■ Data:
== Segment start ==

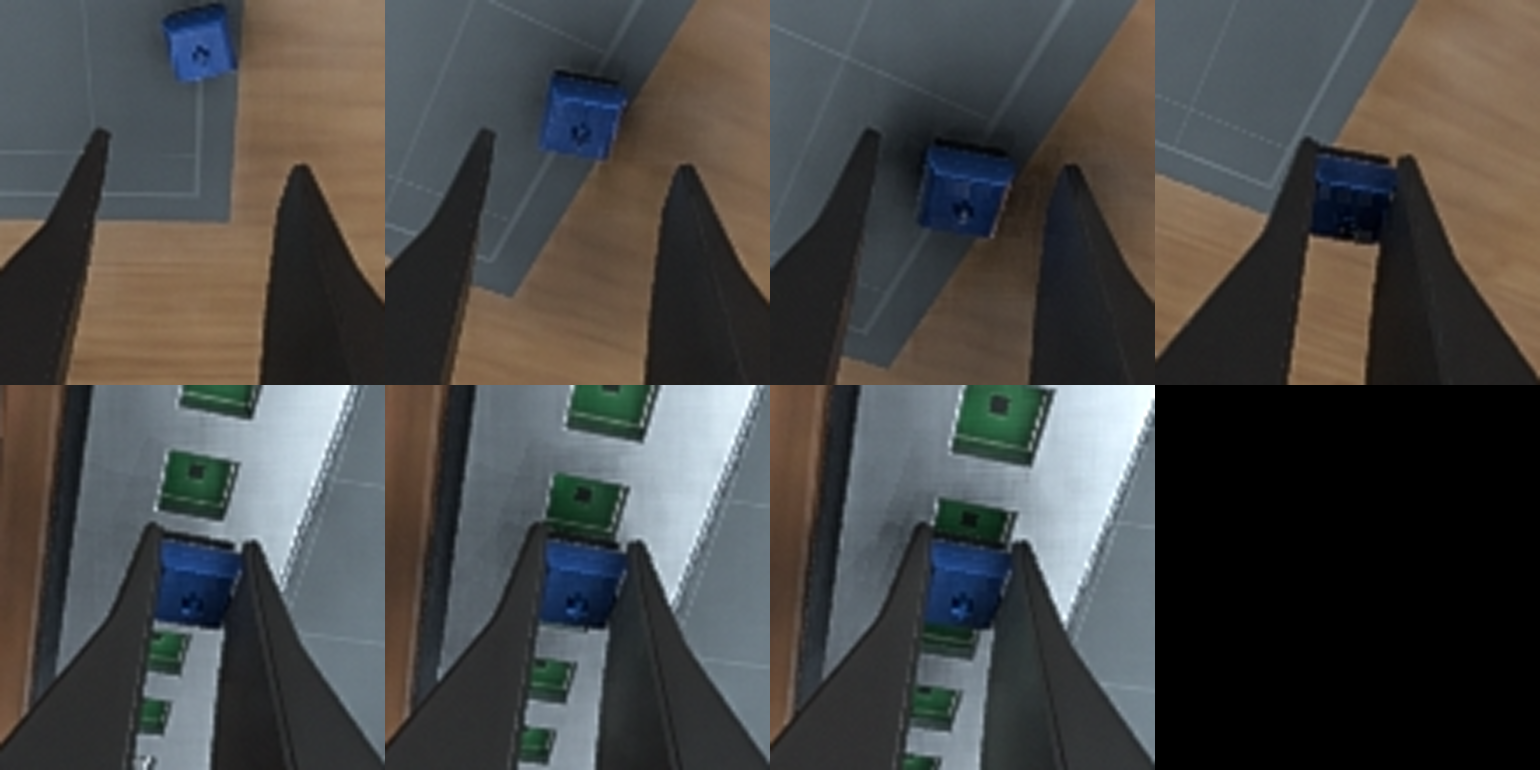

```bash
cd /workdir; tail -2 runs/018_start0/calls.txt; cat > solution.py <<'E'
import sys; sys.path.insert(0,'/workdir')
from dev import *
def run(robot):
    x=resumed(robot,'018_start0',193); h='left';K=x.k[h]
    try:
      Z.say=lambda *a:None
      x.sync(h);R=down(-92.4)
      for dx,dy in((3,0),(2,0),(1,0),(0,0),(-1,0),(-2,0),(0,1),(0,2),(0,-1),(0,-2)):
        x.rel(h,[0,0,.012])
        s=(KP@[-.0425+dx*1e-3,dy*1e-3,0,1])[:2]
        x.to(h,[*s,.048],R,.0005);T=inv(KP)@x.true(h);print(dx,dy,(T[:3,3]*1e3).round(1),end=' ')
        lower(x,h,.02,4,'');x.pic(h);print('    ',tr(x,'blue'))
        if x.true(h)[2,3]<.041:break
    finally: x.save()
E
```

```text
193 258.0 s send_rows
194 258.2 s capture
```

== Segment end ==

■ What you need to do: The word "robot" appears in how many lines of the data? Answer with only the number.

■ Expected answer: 2